Per Sella l’alpinismo incorpora i valori dell’impegno, della ricerca e dell’amor patrio:
«Gli abitanti del Nord riconoscono nella razza latina molto gusto per le arti, ma le rimproverano di averne pochissimo per la natura… Però da alcuni anni v’ha grande progresso… Ei mi pare che non ci debba voler molto per indurre i nostri giovani, che seppero d’un tratto passare dalle mollezze del lusso alla vita del soldato, a dar piglio al bastone ferrato, ed a procurarsi la maschia soddisfazione di solcare in varie direzioni e sino alle più alte cime queste meravigliose Alpi (…)».
Inizia la storia del Club Alpino Italiano, fondato al castello del Valentino di Torino il 23 ottobre 1863, due mesi e undici giorni dopo l’ascensione del Monviso. Una quarantina di soci riunita in assemblea approva lo statuto e vota il primo consiglio di direzione.
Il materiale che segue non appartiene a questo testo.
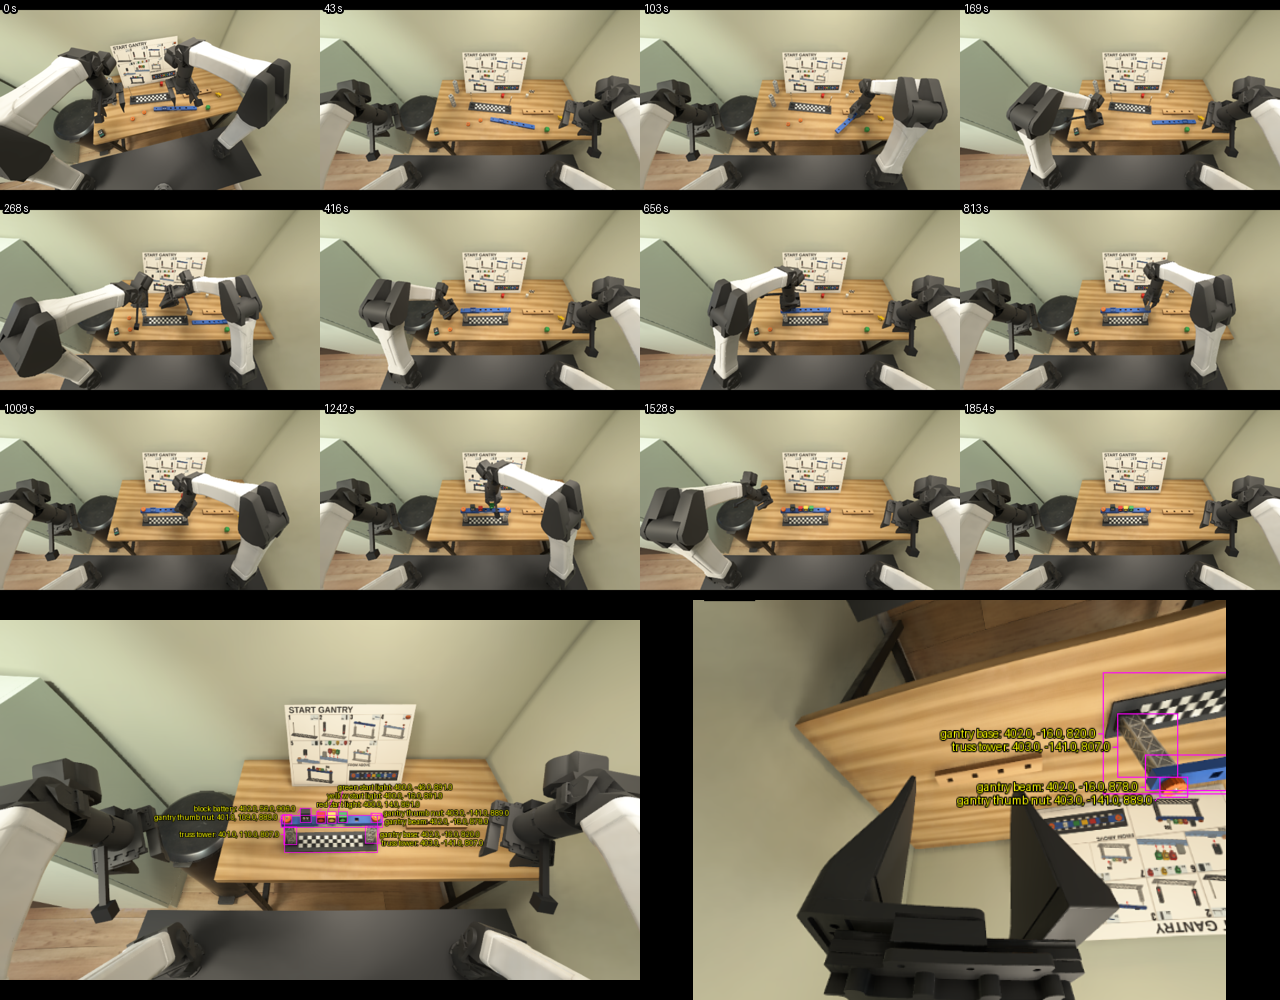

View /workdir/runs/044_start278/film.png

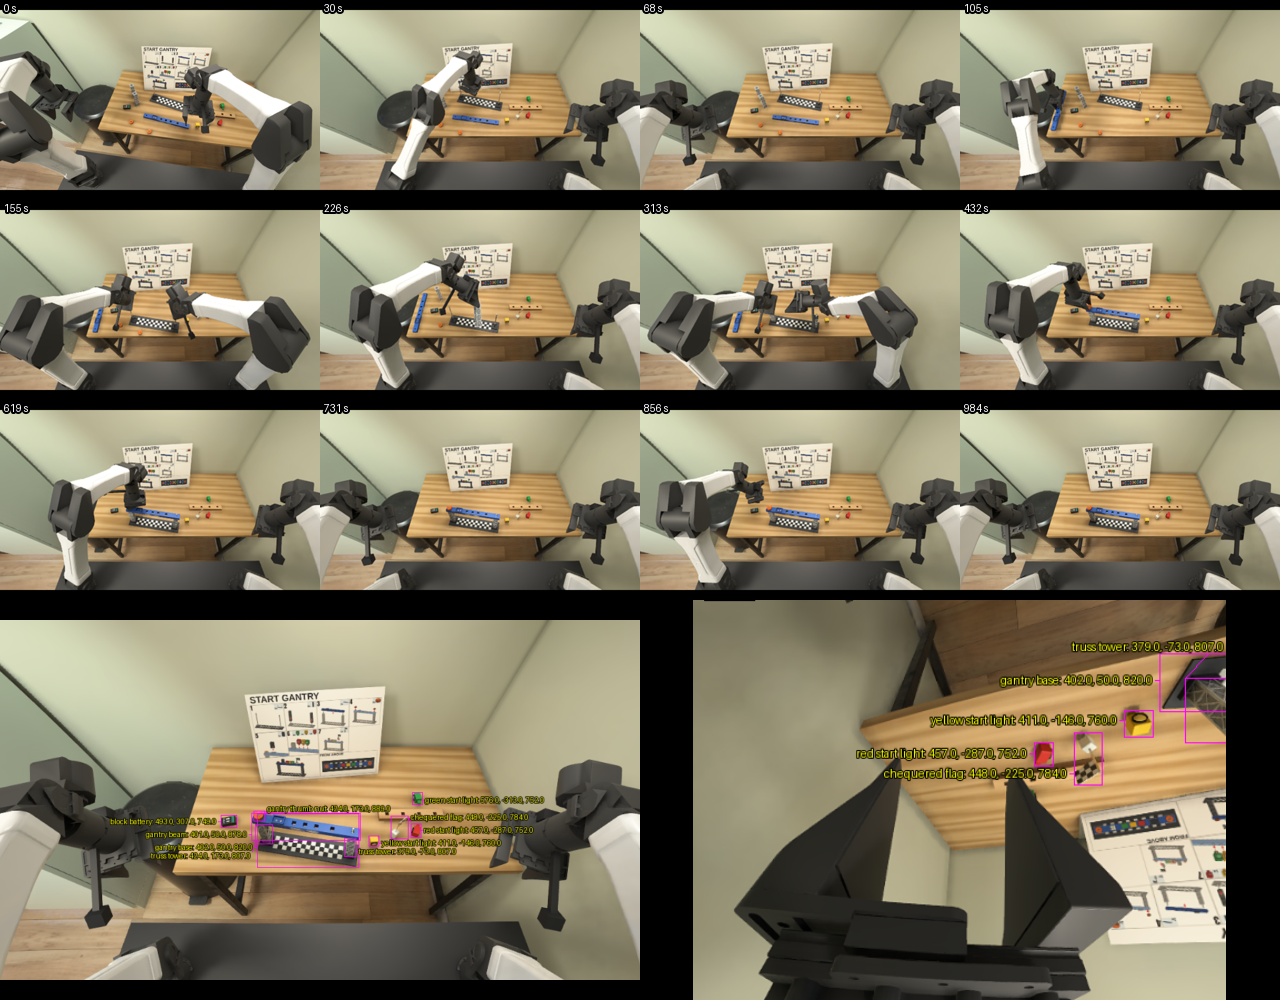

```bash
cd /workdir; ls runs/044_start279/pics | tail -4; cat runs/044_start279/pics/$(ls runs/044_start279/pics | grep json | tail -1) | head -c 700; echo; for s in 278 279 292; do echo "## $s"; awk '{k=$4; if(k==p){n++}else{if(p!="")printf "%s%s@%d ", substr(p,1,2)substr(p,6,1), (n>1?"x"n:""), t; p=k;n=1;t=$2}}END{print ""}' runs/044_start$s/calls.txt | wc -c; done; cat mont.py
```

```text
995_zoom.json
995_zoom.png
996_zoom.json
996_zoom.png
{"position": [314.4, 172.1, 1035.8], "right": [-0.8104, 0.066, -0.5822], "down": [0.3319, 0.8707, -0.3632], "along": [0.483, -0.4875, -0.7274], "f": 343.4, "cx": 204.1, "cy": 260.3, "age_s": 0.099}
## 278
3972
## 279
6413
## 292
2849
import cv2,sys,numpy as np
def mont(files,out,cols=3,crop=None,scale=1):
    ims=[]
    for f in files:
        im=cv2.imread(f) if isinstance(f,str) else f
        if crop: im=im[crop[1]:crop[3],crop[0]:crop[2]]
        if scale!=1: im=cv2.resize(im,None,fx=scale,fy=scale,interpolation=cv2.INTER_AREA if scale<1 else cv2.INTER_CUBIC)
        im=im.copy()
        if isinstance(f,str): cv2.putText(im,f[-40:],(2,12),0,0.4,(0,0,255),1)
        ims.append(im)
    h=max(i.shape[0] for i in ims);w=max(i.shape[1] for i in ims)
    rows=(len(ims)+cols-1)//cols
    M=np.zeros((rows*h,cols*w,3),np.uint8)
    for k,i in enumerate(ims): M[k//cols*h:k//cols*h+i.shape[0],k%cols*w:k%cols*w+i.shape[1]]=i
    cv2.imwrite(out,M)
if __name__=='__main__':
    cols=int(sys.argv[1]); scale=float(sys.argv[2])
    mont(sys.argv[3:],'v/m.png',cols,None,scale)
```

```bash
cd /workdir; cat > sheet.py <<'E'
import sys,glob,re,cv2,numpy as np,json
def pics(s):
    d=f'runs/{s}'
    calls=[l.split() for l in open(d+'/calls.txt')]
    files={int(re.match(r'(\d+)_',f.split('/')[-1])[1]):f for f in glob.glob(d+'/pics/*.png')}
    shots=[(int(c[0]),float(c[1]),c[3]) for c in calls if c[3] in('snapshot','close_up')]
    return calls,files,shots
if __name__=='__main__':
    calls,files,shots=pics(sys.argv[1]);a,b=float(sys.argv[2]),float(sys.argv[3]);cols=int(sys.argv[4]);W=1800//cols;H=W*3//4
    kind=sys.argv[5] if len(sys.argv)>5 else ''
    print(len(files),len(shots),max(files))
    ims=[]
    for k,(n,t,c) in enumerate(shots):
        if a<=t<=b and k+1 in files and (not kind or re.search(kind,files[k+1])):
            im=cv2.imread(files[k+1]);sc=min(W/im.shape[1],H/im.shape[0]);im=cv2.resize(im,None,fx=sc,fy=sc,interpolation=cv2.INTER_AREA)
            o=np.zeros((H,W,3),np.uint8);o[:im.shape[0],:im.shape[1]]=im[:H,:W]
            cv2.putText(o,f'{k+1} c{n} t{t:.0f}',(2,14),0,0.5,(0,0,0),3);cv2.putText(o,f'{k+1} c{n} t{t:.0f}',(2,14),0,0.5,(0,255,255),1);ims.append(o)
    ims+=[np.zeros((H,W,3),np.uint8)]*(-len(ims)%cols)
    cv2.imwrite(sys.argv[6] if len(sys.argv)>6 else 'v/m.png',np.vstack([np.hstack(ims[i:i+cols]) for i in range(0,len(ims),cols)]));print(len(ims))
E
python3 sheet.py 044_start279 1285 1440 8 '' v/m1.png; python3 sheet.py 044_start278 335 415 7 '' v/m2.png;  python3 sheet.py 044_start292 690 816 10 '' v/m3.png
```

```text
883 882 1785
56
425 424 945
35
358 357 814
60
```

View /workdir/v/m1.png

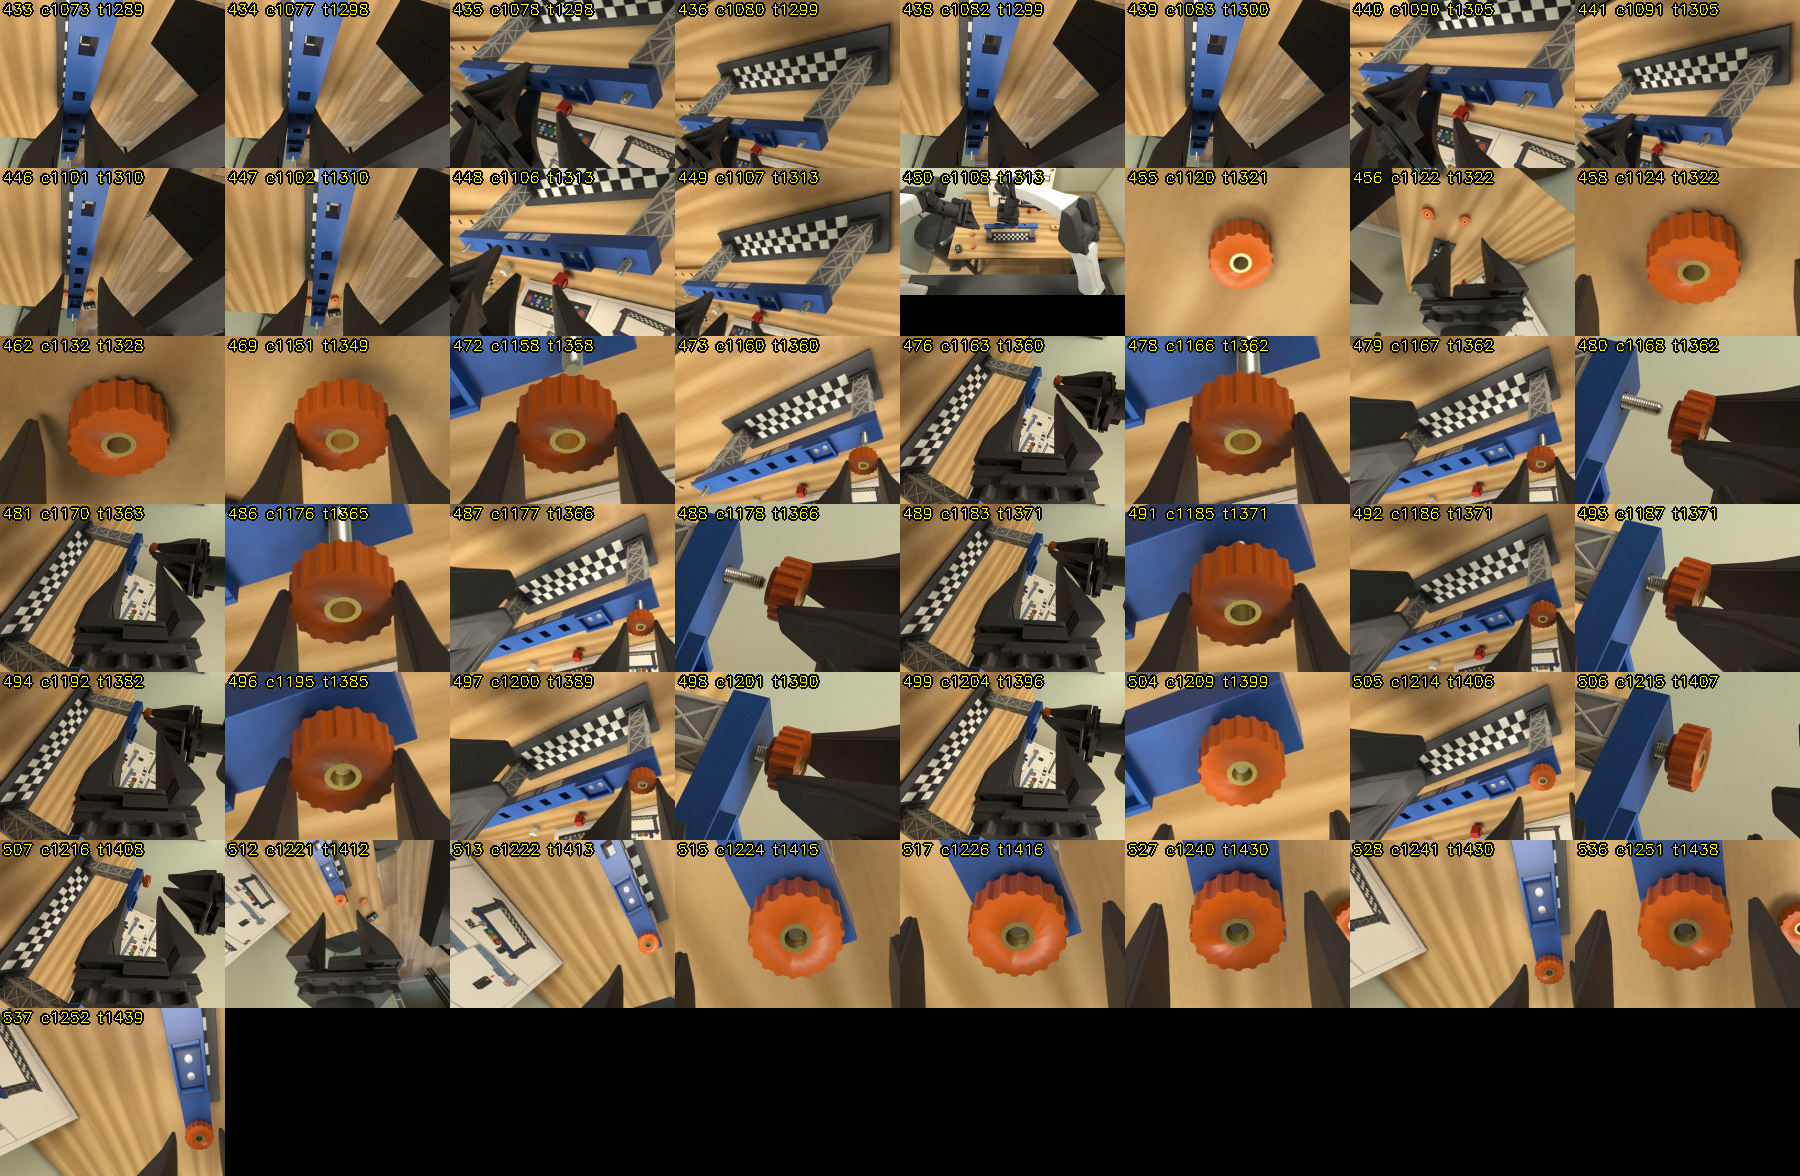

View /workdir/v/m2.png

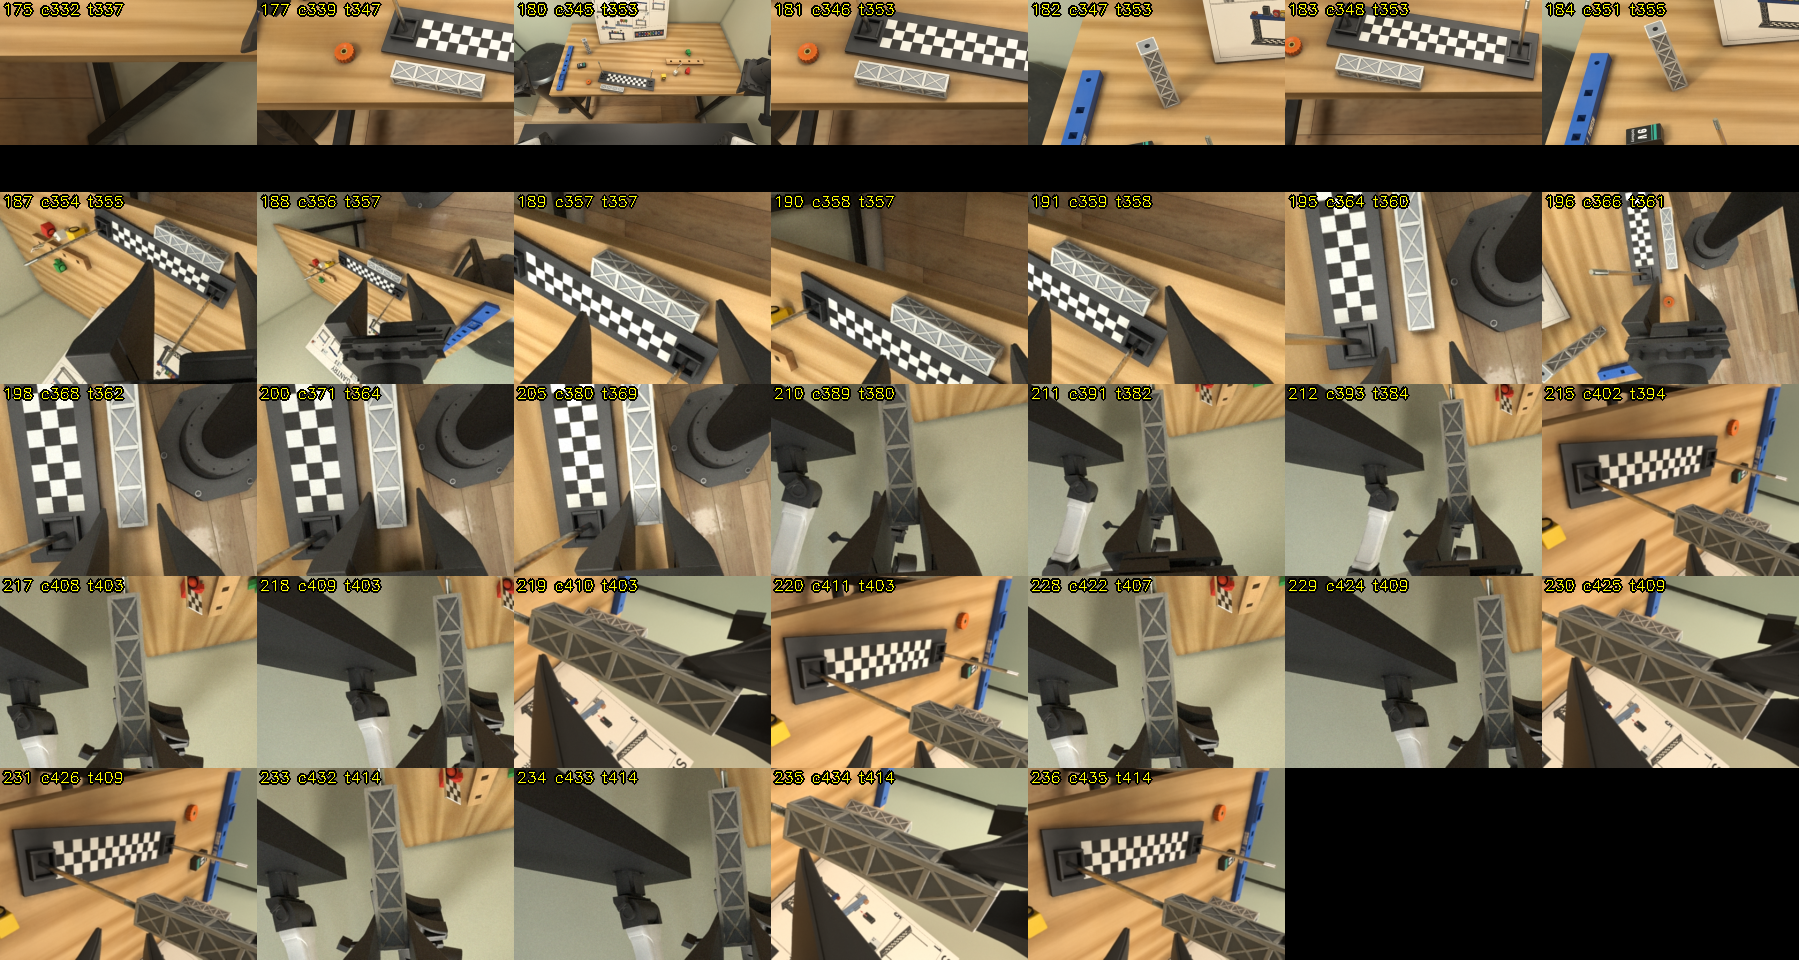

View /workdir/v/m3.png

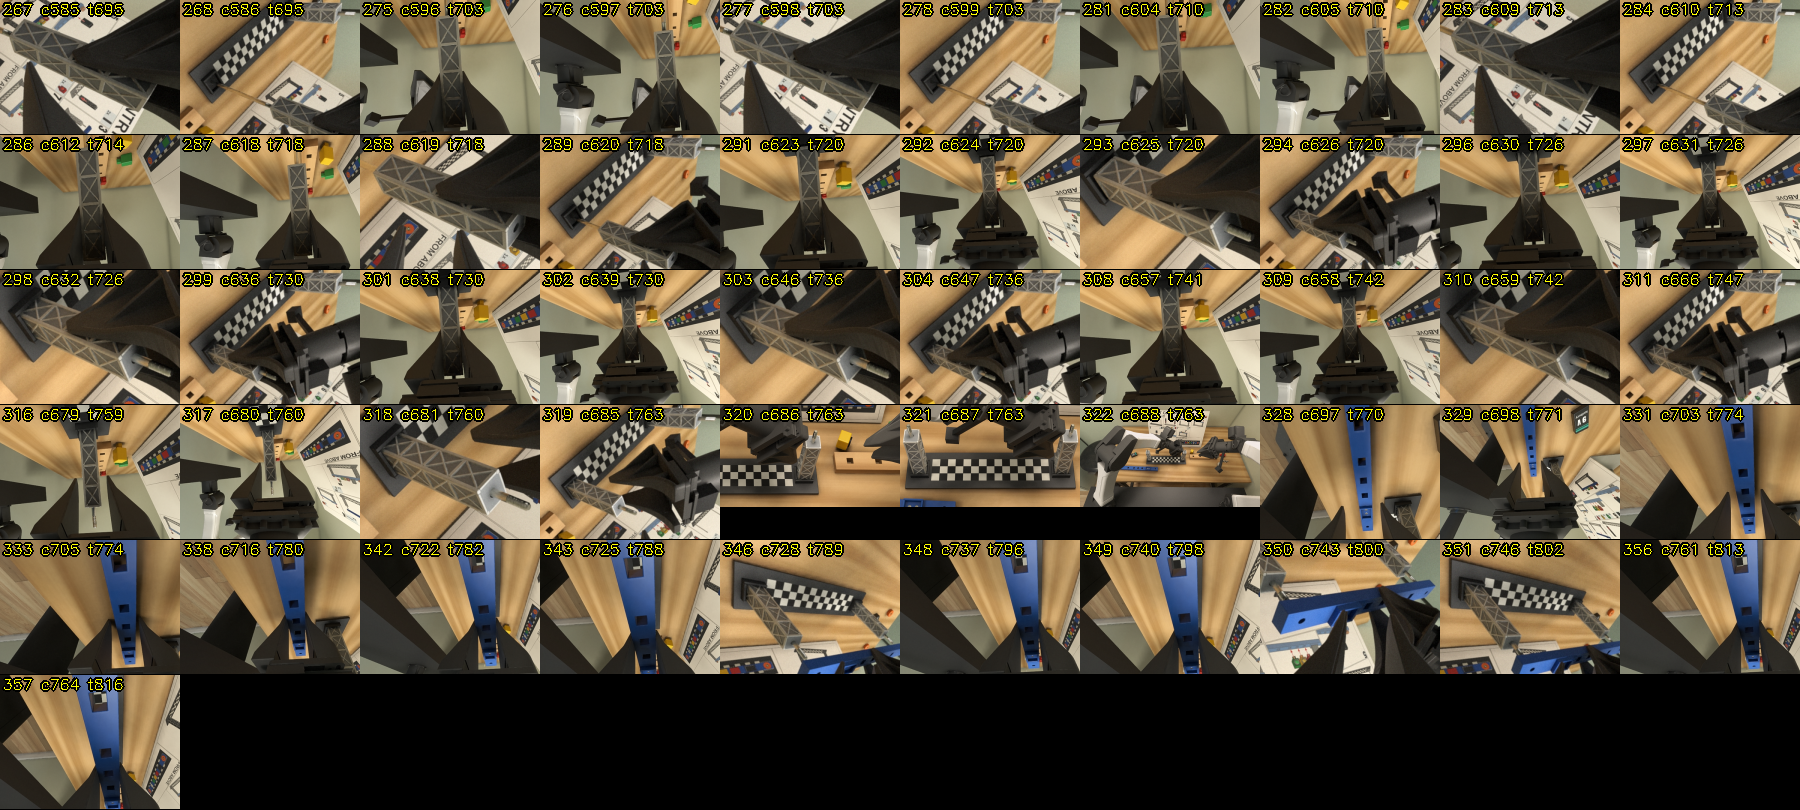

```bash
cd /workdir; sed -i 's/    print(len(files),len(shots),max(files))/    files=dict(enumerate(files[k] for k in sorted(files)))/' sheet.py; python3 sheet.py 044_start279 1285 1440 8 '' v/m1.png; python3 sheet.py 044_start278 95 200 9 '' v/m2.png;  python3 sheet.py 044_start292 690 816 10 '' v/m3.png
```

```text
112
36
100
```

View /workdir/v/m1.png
Tra i fondatori ci sono alcuni deputati del Regno e un «piccolo mondo cittadino di personaggi autorevoli, gentiluomini, studiosi, professionisti, benestanti, che – osserva Massimo Mila – evadevano dalle costrizioni della vita di città percorrendo le Alpi, per lo più col pretesto di compiere studi geologici (…)».
In seconda seduta, il 30 ottobre, la direzione del Club Alpino elegge presidente Ferdinando Perrone di San Martino, che muore l’anno successivo lasciando il posto a Bartolomeo Gastaldi, l’escluso del Monviso. Forse non è del tutto vero che lo studioso si fosse assentato dall’ascensione per motivi professionali, c’è chi adombra che non si sentisse all’altezza della scalata, ma curiosamente, proprio mentre Sella gli scrive parole di scusa, Gastaldi è partito per un’escursione ai piedi del Monviso. Lo apprendiamo da una lettera che l’ingegner Felice Giordano, consulente minerario del Regno, indirizza allo stesso Sella dopo il 24 agosto del 1863:
«Sono stato cinque giorni con Gastaldi presso il Viso passando da Castel Delfino alla valle di Crissolo, osia del Po, che è molto più bella di quella della Varaita. Quando giunsi colà ero arrabbiato con te perché non mi avevi neanche avvertito della partenza per la salita: ma sapute le cose come stavano, che eravate già in quattro, mi ragionai e misi da parte il pensiero di bastonarti».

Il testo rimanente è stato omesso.